Silício pode aumentar resistência das plantas

O fornecimento de silício é um dos principais diferenciais agronômicos dos silicatos de cálcio e magnésio. Pesquisas indicam que plantas adequadamente supridas com o elemento podem apresentar tecidos com maior resistência mecânica e respostas mais favoráveis a determinadas situações de estresse.

Entre os efeitos estudados estão a maior resistência ao ataque de algumas pragas e doenças, a redução da perda de água e a capacidade de enfrentar períodos de déficit hídrico.

“O silício pode conferir maior resistência à planta. Esse efeito aparece tanto na estrutura dos tecidos quanto na resposta a situações adversas. Não significa que ele substitua outras práticas de manejo, mas é mais um componente que pode favorecer o desenvolvimento da cultura”, esclarece Souza.

Os estudos também observaram possíveis reflexos sobre a arquitetura vegetal. Uma estrutura mais firme pode melhorar o posicionamento das folhas e sua exposição à radiação solar, com efeitos sobre a realização da fotossíntese.

O uso do silício, entretanto, deve integrar o manejo da lavoura. O elemento não substitui medidas relacionadas à fertilidade, à nutrição, à sanidade e à conservação do solo.
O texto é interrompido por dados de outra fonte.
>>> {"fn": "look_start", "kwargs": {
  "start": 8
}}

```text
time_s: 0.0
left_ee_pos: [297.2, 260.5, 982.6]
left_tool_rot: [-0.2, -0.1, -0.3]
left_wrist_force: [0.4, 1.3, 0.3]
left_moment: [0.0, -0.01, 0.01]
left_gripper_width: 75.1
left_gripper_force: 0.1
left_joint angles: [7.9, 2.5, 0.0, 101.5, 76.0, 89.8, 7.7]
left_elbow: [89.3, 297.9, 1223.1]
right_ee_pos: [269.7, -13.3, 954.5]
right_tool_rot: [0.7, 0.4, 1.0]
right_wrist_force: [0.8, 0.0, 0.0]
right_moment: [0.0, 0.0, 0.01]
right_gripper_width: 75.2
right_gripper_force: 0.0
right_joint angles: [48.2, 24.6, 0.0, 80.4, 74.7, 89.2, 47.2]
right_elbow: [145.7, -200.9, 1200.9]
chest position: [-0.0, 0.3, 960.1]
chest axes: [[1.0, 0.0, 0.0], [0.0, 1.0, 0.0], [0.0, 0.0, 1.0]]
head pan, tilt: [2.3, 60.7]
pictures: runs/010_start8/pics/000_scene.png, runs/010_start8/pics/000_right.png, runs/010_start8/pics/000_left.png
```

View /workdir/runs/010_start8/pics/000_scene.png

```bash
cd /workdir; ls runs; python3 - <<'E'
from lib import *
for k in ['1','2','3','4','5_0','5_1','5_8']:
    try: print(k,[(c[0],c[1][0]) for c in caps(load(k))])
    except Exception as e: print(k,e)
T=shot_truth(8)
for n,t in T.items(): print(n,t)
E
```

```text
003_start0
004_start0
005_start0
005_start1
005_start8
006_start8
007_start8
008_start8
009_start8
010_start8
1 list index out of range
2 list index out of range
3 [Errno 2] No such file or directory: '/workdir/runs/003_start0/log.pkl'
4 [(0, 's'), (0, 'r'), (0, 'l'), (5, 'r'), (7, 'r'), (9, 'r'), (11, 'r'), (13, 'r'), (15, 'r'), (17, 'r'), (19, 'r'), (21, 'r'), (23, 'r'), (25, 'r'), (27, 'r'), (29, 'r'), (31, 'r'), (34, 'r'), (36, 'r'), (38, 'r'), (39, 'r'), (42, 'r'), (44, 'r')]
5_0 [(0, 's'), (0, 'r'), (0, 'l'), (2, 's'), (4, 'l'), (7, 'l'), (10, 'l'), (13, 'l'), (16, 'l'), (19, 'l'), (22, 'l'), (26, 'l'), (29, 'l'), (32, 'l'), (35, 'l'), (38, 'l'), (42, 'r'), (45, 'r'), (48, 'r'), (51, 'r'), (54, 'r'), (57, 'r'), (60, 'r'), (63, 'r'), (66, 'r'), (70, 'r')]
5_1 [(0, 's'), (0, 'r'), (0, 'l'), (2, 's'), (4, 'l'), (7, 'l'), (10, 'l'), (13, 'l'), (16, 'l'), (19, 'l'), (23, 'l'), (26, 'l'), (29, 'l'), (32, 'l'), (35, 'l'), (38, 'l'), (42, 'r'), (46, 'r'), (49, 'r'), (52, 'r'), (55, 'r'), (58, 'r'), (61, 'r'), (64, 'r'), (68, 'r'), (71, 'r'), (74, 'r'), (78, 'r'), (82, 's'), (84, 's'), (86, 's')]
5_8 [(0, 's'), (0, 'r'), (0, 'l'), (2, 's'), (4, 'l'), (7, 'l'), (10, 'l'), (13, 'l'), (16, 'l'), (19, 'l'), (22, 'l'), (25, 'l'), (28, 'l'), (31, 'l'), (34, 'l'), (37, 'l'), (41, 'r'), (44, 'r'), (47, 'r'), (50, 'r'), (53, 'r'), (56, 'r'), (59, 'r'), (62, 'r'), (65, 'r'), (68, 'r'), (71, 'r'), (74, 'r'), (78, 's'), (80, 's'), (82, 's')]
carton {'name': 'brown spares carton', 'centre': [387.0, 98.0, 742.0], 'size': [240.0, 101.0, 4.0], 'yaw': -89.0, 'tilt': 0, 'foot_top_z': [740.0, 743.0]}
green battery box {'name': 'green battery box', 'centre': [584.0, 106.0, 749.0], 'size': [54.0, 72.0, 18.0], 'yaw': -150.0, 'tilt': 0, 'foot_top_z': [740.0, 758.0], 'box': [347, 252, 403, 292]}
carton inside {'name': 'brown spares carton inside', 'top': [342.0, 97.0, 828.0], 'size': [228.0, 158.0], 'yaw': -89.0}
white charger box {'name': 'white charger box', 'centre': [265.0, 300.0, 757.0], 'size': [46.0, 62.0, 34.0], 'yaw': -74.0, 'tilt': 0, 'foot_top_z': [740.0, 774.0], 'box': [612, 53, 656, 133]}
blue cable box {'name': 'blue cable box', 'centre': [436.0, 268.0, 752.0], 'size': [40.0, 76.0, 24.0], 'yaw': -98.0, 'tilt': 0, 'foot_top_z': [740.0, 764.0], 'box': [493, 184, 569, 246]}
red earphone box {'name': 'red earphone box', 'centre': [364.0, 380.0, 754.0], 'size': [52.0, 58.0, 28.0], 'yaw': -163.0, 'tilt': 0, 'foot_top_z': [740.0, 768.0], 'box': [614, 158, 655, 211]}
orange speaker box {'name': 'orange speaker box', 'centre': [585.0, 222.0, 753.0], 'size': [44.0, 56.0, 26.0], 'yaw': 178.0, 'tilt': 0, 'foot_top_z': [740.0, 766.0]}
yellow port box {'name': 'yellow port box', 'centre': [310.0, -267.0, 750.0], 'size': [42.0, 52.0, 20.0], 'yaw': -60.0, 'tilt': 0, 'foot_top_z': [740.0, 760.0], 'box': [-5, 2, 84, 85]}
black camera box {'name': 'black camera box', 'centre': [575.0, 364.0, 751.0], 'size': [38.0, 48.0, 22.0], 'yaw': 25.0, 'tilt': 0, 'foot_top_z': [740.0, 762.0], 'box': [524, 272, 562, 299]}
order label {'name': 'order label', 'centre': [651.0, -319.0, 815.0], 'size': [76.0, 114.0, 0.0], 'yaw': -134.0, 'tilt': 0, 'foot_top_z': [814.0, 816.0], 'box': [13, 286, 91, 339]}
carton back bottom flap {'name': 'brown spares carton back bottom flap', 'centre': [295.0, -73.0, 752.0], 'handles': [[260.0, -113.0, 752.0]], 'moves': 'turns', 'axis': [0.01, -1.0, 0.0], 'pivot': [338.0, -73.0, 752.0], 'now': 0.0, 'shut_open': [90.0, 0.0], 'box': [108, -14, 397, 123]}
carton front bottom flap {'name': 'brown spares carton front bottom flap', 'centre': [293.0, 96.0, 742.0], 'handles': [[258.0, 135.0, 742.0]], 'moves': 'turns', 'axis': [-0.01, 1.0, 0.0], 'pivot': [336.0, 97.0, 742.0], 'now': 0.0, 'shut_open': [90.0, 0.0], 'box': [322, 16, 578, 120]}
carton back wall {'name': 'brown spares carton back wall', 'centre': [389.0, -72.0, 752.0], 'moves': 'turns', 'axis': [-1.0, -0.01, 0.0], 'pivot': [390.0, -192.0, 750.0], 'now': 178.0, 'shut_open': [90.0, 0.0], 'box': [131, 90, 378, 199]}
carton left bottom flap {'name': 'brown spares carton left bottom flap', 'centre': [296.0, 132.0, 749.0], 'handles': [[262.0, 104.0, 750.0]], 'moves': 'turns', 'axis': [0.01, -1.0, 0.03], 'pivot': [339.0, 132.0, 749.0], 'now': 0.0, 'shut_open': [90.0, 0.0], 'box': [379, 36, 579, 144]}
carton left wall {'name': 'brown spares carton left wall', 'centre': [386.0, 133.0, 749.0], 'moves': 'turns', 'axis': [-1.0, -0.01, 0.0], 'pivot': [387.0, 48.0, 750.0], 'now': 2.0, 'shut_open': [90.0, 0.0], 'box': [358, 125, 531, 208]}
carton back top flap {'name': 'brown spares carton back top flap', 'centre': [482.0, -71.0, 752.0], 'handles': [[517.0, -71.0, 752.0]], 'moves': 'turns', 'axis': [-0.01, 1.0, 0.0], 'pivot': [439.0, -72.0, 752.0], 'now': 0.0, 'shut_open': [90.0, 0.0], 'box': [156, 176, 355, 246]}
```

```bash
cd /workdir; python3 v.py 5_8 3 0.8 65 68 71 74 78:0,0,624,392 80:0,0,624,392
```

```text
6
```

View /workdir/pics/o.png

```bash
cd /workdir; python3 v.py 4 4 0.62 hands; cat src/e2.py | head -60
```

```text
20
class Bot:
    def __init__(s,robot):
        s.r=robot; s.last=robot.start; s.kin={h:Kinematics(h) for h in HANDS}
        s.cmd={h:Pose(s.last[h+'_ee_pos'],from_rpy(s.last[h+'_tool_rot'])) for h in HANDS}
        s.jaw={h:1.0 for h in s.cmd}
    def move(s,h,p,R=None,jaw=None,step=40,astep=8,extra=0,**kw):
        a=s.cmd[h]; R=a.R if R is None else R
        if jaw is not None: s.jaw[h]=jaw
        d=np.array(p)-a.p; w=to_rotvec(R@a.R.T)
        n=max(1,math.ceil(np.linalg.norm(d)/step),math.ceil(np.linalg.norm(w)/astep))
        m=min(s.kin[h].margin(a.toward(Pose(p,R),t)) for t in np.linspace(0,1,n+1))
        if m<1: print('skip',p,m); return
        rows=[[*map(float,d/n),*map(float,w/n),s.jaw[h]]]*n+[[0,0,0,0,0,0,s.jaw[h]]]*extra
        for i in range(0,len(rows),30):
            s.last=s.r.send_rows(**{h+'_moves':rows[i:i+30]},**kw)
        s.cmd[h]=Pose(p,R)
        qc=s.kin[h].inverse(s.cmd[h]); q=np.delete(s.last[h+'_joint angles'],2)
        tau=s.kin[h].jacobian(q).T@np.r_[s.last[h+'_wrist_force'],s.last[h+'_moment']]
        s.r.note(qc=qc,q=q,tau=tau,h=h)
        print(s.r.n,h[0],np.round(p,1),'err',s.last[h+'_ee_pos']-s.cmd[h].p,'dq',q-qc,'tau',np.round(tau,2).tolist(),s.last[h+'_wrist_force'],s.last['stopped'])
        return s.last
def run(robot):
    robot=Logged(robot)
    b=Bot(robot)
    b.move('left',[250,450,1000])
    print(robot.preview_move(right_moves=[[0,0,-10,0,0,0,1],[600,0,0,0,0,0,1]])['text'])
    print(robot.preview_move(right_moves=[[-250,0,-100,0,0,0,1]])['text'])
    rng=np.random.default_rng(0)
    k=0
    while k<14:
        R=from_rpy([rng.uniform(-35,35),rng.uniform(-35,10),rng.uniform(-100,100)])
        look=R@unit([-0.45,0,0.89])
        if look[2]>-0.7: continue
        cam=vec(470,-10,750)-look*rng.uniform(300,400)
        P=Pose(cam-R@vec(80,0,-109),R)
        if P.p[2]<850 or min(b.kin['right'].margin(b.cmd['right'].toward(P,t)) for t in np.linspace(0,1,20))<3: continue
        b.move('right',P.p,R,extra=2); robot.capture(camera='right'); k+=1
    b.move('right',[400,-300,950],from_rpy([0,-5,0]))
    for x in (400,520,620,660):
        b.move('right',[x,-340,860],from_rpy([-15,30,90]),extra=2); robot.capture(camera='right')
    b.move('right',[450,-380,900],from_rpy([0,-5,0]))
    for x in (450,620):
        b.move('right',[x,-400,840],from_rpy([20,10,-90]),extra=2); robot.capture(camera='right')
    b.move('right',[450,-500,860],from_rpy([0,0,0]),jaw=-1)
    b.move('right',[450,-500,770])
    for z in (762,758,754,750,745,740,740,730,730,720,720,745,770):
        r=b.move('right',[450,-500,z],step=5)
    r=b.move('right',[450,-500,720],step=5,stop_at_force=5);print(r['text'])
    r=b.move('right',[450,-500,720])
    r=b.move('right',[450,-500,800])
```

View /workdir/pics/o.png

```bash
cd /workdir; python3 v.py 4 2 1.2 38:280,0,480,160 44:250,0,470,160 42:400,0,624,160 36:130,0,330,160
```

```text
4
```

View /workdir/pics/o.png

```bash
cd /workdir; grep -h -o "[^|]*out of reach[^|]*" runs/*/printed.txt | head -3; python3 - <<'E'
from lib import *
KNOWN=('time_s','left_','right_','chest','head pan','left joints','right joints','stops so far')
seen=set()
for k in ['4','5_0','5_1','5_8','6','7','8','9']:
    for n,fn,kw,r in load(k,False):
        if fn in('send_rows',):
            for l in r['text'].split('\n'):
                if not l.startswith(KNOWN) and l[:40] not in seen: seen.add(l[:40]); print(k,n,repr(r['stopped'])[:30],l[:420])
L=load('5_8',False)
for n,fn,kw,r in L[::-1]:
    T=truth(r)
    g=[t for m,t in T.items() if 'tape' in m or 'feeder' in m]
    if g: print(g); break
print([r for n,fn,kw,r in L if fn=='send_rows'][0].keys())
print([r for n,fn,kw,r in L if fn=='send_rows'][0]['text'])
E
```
Materiais siderúrgicos ganham nova função na agricultura

A trajetória dos silicatos acompanha uma mudança na maneira como determinados materiais da indústria siderúrgica são avaliados. Durante muitos anos, eles foram tratados genericamente como escórias ou resíduos, sem uma destinação agrícola definida.

Com o avanço das pesquisas, materiais que atendem aos requisitos de composição, qualidade e segurança passaram a ser classificados tecnicamente como silicatos de cálcio e magnésio. Na agricultura, eles podem retornar ao sistema produtivo como insumos, desde que cumpram as exigências necessárias para essa finalidade.

“Quando existe um uso tecnicamente adequado e o material atende às condições ambientais e sanitárias necessárias, ele deixa de ser simplesmente algo destinado ao descarte e passa a ter uma nova função”, destaca o professor.

Essa utilização reúne aspectos relacionados à correção do solo, ao fornecimento de nutrientes e ao aproveitamento de componentes provenientes de outras atividades produtivas.

Pesquisas sobre silicatos ainda podem avançar

Quase três décadas após o início dos primeiros estudos, o conhecimento acumulado ampliou a compreensão sobre as possibilidades de utilização agrícola dos silicatos de cálcio e magnésio.

Os efeitos relacionados à correção da acidez, ao fornecimento de cálcio e magnésio e à presença de silício já foram objeto de diferentes pesquisas. Ainda assim, novas investigações podem aprofundar a compreensão sobre os resultados em culturas, solos e condições de manejo distintos.

“A cada dia nós continuamos encontrando novas possibilidades. Os efeitos mais evidentes já foram bastante estudados, mas ainda há espaço para ampliar esse conhecimento e entender outros benefícios”, conclui Souza.